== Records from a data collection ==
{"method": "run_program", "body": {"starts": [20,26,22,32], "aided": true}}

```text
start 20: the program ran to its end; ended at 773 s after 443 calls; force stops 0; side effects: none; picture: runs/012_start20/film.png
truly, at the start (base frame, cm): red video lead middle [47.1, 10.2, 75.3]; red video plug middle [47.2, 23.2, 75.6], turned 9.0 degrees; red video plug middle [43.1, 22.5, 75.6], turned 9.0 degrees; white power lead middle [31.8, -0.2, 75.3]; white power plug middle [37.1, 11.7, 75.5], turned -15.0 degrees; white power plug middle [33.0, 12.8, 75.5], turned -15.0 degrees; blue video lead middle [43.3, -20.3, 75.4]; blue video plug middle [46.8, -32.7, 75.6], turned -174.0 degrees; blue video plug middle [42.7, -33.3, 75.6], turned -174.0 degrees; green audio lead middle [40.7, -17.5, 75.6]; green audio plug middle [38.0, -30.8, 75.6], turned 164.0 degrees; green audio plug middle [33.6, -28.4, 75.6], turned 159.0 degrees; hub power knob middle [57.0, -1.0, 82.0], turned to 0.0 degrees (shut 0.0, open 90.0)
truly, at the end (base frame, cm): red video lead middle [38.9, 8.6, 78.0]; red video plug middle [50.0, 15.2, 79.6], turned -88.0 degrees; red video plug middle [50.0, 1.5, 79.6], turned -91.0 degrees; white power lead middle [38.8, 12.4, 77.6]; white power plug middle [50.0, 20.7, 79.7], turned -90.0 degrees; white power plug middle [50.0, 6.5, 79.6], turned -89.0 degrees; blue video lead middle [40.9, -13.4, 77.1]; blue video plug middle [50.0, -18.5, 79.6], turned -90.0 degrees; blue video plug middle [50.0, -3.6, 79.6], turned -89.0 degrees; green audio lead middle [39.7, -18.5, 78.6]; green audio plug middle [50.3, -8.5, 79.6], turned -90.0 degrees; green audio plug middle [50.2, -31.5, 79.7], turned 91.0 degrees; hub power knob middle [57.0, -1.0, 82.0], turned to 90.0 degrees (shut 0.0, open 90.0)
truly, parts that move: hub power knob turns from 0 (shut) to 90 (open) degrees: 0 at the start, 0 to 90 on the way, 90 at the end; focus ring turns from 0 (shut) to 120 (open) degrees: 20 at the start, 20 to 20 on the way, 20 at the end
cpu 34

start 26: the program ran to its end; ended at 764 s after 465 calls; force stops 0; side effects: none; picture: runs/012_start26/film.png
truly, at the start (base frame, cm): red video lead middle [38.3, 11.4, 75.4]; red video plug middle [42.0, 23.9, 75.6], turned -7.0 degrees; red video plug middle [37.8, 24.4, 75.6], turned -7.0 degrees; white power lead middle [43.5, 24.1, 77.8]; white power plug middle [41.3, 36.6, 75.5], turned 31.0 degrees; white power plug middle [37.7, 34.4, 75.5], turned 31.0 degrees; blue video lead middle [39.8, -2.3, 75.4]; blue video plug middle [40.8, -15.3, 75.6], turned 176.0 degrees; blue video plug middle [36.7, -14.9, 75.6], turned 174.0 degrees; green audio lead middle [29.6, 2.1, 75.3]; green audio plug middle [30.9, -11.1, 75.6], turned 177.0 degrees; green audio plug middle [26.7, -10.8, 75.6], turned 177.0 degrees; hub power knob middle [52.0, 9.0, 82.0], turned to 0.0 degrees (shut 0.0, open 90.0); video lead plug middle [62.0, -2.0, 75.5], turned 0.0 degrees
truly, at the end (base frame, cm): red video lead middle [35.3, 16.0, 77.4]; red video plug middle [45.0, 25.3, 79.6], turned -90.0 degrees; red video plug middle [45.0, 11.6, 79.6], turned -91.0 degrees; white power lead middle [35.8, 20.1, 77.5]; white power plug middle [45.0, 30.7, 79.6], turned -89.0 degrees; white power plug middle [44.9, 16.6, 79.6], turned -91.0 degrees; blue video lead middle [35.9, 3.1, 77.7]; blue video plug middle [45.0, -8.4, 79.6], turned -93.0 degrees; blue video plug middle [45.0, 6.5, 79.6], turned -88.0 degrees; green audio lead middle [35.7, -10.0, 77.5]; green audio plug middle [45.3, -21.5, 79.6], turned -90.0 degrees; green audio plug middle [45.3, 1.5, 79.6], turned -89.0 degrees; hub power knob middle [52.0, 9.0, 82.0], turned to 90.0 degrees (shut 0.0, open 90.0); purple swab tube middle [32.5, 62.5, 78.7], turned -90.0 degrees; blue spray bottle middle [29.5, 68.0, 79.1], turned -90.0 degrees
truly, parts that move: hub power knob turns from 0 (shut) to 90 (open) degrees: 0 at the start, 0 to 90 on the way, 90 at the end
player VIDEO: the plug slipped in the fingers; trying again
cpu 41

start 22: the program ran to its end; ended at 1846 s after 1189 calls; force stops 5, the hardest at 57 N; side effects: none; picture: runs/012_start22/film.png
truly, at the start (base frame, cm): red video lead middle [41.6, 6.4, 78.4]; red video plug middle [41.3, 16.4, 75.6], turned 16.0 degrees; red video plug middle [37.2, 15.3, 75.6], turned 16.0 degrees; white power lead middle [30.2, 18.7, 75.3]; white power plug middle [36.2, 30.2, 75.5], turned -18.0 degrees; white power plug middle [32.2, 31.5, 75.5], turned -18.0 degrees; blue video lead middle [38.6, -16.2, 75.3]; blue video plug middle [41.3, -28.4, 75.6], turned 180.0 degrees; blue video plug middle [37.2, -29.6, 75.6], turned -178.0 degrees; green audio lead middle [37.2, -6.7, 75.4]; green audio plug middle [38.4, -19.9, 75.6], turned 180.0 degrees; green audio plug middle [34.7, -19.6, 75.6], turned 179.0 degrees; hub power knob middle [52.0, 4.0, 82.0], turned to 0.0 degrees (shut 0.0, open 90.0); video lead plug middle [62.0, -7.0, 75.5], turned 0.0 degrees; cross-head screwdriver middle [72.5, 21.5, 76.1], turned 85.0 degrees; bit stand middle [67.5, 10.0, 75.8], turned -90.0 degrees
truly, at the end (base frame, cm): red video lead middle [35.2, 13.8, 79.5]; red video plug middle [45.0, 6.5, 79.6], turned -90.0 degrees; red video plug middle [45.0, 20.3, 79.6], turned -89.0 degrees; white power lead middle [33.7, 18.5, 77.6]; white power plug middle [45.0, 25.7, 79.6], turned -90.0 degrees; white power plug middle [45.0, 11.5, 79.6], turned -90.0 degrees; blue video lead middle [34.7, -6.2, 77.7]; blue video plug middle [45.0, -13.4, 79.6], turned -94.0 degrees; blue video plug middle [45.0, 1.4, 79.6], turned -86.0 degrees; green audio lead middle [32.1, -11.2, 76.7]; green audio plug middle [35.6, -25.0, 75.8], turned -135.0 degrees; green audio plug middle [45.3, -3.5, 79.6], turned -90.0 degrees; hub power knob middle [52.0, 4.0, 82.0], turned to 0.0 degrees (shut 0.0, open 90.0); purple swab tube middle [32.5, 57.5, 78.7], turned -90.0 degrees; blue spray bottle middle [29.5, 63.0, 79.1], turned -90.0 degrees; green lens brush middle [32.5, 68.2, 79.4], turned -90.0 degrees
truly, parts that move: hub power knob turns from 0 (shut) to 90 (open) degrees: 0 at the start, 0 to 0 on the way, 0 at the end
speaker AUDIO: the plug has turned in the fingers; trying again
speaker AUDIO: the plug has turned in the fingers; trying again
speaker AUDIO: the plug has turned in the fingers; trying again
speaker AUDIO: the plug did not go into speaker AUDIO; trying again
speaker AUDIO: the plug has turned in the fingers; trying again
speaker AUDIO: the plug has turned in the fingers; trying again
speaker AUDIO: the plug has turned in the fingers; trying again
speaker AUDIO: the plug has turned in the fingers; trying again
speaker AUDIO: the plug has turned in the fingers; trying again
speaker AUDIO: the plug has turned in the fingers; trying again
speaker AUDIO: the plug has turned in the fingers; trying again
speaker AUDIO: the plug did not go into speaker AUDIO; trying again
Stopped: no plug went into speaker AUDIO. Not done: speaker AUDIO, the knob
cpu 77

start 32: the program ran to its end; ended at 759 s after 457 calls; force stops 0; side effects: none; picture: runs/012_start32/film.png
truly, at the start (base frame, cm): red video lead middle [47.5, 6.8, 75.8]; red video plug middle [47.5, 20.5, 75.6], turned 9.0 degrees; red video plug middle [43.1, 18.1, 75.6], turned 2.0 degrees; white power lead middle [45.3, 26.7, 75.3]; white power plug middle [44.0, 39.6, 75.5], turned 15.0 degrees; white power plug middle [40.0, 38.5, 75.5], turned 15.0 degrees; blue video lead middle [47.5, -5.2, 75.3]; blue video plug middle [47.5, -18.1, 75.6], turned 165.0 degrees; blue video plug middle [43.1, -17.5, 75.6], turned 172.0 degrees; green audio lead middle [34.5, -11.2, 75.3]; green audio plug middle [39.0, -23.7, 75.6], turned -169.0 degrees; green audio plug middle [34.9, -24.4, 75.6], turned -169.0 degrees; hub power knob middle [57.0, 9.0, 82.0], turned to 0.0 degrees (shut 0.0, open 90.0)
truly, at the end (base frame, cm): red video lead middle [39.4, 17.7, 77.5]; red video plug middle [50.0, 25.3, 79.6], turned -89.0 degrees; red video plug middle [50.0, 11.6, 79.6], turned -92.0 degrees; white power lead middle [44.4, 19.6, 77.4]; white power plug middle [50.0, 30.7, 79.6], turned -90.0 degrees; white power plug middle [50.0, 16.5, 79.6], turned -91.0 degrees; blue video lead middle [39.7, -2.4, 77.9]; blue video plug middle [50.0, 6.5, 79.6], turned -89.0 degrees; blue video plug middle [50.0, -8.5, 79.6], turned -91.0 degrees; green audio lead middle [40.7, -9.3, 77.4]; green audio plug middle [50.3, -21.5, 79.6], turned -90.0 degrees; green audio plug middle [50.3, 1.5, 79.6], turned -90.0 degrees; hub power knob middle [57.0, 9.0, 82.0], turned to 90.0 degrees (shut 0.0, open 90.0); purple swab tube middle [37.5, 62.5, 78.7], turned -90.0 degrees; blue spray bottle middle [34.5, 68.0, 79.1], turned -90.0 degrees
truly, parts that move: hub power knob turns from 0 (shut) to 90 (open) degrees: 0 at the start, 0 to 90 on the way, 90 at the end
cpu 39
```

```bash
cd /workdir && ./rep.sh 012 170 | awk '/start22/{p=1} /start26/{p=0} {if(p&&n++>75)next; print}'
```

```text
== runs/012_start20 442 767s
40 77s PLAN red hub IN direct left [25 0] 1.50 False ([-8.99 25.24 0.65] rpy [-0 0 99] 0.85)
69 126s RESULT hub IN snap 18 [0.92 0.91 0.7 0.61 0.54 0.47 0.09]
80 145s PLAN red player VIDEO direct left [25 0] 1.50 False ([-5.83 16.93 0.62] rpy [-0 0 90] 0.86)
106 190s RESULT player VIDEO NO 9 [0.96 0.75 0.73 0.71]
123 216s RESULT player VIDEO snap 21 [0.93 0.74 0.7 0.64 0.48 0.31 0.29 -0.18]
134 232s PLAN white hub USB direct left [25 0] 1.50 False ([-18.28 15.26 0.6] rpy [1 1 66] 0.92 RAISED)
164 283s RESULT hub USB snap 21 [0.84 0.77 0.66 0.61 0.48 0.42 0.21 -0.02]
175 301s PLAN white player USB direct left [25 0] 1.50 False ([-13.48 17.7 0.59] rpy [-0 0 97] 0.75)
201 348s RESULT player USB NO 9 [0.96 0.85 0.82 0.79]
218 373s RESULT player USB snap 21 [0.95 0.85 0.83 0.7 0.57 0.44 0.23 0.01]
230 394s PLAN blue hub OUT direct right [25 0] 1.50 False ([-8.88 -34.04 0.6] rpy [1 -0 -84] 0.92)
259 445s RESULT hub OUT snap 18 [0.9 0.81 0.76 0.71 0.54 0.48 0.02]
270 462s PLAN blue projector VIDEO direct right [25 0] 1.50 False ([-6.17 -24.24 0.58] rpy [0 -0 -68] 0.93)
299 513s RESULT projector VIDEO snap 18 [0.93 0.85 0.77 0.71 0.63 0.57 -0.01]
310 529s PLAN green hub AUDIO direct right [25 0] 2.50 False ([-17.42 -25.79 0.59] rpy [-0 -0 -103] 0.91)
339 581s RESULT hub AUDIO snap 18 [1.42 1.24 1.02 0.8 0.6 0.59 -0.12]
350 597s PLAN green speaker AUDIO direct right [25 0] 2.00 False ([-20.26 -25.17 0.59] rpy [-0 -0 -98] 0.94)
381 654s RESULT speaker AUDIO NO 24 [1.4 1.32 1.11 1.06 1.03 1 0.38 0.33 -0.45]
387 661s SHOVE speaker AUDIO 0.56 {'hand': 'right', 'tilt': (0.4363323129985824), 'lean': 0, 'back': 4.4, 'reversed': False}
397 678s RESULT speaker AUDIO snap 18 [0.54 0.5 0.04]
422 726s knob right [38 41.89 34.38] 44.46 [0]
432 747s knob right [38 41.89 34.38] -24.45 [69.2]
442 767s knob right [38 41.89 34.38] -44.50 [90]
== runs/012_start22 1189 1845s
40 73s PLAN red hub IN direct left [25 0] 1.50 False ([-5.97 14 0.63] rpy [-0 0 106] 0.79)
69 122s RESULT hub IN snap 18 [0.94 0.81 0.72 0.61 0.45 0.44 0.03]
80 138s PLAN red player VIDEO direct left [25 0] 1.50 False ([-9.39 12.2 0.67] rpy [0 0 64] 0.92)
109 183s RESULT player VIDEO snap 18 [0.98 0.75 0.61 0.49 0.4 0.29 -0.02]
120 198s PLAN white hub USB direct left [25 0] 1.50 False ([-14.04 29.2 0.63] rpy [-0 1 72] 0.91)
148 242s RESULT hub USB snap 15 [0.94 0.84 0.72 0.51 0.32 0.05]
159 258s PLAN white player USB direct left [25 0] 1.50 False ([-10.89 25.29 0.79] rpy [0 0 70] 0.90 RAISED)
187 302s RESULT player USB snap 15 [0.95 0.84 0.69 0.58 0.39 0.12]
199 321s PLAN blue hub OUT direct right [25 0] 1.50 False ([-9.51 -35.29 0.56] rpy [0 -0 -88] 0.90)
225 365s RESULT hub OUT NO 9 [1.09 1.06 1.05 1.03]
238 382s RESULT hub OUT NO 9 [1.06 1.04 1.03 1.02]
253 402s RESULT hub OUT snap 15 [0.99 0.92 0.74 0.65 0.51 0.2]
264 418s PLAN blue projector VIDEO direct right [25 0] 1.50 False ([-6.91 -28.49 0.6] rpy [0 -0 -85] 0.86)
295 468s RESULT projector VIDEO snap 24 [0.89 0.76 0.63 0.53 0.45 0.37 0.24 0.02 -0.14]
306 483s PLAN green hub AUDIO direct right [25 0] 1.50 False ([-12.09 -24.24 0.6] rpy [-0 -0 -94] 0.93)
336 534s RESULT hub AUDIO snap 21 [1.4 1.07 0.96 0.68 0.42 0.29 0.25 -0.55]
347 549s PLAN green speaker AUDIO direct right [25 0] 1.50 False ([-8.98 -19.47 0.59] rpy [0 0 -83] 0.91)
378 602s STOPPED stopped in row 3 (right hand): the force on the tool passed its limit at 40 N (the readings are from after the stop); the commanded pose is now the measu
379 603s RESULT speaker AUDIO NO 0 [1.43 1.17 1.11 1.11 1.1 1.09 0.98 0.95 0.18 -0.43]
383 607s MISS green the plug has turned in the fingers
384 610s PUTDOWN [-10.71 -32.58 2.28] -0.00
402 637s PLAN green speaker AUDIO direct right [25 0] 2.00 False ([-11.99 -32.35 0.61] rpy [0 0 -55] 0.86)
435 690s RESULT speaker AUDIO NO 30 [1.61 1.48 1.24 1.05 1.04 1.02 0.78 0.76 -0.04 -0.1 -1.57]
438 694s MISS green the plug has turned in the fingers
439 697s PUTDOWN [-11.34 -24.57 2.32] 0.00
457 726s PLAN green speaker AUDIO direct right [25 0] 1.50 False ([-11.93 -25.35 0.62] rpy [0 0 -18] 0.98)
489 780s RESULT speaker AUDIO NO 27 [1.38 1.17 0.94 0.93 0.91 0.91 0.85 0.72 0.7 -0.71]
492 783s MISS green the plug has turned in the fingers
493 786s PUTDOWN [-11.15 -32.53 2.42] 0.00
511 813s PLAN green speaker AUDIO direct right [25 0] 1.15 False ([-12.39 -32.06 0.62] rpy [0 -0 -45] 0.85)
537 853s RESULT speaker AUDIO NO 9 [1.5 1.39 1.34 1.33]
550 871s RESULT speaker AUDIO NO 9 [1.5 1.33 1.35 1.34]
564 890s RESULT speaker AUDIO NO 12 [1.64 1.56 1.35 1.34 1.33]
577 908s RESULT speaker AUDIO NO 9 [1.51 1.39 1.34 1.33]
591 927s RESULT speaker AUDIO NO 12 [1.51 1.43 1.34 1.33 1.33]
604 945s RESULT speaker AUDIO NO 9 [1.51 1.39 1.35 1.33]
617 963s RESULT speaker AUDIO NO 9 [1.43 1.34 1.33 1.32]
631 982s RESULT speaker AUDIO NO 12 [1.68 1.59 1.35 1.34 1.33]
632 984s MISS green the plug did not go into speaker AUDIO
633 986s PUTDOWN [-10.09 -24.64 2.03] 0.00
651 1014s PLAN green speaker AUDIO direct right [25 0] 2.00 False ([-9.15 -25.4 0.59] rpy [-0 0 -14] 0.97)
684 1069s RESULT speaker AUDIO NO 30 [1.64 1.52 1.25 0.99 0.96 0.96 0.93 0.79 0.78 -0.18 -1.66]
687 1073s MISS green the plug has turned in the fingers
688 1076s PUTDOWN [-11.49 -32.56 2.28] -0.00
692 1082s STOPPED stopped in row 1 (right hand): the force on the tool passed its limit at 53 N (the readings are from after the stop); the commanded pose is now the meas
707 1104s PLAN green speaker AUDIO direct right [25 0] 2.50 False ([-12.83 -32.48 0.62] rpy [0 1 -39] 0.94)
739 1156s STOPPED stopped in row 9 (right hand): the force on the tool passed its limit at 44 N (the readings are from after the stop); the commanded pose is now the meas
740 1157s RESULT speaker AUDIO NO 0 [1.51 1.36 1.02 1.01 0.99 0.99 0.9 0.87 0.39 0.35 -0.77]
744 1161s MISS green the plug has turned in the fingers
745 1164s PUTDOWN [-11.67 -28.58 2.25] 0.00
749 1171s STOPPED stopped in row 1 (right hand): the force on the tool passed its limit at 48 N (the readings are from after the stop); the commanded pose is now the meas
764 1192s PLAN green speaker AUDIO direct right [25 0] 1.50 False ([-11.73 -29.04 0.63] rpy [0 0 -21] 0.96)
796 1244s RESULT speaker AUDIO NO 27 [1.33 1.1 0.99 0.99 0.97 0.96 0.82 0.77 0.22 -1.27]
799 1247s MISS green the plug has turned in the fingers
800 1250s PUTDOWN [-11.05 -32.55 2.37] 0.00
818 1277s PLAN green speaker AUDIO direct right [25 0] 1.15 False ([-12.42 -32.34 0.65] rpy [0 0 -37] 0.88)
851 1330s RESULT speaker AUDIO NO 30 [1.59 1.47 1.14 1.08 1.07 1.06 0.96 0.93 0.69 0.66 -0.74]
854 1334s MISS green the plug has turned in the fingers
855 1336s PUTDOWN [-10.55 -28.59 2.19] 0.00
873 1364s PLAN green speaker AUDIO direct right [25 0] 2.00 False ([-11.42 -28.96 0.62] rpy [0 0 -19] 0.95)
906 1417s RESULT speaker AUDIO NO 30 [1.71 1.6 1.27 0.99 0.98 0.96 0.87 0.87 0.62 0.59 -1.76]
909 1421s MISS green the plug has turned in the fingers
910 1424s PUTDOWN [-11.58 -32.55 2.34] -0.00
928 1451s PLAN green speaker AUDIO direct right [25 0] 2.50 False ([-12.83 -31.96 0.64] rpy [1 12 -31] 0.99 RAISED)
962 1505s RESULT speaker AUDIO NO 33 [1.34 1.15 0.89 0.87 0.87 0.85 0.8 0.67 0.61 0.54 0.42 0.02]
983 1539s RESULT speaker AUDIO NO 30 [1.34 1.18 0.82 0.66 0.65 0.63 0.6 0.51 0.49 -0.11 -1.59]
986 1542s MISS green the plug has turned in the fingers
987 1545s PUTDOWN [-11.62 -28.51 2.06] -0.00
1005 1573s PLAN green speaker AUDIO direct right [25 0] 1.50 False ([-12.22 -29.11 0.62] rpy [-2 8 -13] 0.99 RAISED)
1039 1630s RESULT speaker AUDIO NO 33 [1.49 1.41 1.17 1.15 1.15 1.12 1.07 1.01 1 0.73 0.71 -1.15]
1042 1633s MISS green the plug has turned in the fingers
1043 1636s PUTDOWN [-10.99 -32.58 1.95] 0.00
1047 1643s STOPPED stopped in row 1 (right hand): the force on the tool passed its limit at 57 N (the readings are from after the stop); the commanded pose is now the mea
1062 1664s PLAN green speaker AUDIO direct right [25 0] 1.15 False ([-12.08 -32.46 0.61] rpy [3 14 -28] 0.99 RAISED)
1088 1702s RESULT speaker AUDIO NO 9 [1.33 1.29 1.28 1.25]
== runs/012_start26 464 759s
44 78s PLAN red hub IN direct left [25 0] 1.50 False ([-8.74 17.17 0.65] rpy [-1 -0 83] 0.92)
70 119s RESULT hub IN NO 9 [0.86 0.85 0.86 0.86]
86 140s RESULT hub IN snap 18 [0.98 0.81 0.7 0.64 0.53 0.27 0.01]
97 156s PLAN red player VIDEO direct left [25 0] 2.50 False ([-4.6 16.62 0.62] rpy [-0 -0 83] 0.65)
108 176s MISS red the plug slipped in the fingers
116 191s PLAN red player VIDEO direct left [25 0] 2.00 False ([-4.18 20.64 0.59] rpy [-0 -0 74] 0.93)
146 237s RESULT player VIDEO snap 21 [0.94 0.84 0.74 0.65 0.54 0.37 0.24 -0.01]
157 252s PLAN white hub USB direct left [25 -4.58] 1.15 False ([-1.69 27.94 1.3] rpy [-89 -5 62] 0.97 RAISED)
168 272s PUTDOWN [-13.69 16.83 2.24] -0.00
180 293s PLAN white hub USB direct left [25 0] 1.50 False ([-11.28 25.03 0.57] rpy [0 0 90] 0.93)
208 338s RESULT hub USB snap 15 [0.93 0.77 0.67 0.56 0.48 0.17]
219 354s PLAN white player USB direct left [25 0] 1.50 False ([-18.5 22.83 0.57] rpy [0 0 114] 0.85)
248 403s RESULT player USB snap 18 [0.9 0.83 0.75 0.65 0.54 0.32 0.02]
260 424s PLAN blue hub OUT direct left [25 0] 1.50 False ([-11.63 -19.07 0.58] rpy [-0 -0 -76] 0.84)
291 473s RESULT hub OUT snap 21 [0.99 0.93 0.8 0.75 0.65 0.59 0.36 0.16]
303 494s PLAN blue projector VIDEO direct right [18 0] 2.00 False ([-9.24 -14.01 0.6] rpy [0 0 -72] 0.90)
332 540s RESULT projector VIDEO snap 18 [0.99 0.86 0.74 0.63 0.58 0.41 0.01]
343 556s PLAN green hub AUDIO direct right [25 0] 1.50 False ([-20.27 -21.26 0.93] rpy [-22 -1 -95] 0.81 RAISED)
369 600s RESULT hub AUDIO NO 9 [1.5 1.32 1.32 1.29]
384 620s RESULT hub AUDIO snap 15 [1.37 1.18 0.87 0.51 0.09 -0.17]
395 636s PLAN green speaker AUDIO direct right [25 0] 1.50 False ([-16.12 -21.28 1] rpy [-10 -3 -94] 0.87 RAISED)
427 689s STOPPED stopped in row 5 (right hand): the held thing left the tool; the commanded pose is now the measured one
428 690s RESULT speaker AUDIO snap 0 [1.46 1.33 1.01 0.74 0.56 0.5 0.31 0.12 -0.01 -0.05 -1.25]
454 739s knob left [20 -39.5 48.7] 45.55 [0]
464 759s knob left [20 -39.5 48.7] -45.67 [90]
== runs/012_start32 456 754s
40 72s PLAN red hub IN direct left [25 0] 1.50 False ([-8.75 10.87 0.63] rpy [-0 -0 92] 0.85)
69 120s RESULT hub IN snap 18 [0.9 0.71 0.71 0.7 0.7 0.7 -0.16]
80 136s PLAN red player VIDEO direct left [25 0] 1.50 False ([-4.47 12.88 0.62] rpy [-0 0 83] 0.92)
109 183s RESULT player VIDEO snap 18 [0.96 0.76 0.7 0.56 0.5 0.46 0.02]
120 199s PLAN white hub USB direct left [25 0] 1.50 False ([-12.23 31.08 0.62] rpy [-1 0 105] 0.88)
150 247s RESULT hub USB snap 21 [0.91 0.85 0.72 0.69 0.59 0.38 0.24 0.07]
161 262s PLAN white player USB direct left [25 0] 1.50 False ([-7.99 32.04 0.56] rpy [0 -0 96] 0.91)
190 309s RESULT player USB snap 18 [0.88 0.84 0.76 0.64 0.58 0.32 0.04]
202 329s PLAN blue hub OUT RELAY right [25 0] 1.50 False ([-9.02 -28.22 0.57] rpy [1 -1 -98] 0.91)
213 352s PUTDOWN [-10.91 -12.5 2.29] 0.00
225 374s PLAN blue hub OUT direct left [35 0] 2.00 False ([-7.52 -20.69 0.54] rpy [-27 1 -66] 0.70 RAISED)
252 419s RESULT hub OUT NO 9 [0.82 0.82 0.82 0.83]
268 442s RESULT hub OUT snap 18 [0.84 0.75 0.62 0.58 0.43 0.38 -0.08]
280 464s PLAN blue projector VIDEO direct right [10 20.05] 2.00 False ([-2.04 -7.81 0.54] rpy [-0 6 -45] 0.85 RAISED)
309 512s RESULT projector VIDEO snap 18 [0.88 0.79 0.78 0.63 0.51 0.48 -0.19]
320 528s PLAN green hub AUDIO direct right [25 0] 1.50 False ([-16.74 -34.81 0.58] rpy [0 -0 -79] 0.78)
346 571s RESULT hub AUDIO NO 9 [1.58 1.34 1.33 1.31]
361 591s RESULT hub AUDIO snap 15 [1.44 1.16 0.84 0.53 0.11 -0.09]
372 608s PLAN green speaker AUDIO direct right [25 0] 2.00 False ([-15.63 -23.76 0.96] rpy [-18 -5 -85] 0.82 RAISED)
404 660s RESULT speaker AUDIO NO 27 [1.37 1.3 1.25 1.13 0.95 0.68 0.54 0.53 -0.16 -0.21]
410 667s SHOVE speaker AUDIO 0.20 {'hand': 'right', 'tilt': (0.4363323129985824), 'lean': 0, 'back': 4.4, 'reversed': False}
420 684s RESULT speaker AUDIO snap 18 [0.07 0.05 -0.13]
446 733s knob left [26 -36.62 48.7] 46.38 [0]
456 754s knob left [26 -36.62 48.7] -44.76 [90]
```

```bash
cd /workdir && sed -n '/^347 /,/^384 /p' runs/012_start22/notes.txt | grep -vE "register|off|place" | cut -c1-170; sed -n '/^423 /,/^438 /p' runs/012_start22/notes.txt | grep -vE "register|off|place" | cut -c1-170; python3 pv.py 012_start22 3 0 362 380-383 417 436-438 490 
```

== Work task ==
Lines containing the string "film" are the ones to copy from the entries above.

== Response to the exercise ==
start 20: the program ran to its end; ended at 773 s after 443 calls; force stops 0; side effects: none; picture: runs/012_start20/film.png
start 26: the program ran to its end; ended at 764 s after 465 calls; force stops 0; side effects: none; picture: runs/012_start26/film.png
start 22: the program ran to its end; ended at 1846 s after 1189 calls; force stops 5, the hardest at 57 N; side effects: none; picture: runs/012_start22/film.png
start 32: the program ran to its end; ended at 759 s after 457 calls; force stops 0; side effects: none; picture: runs/012_start32/film.png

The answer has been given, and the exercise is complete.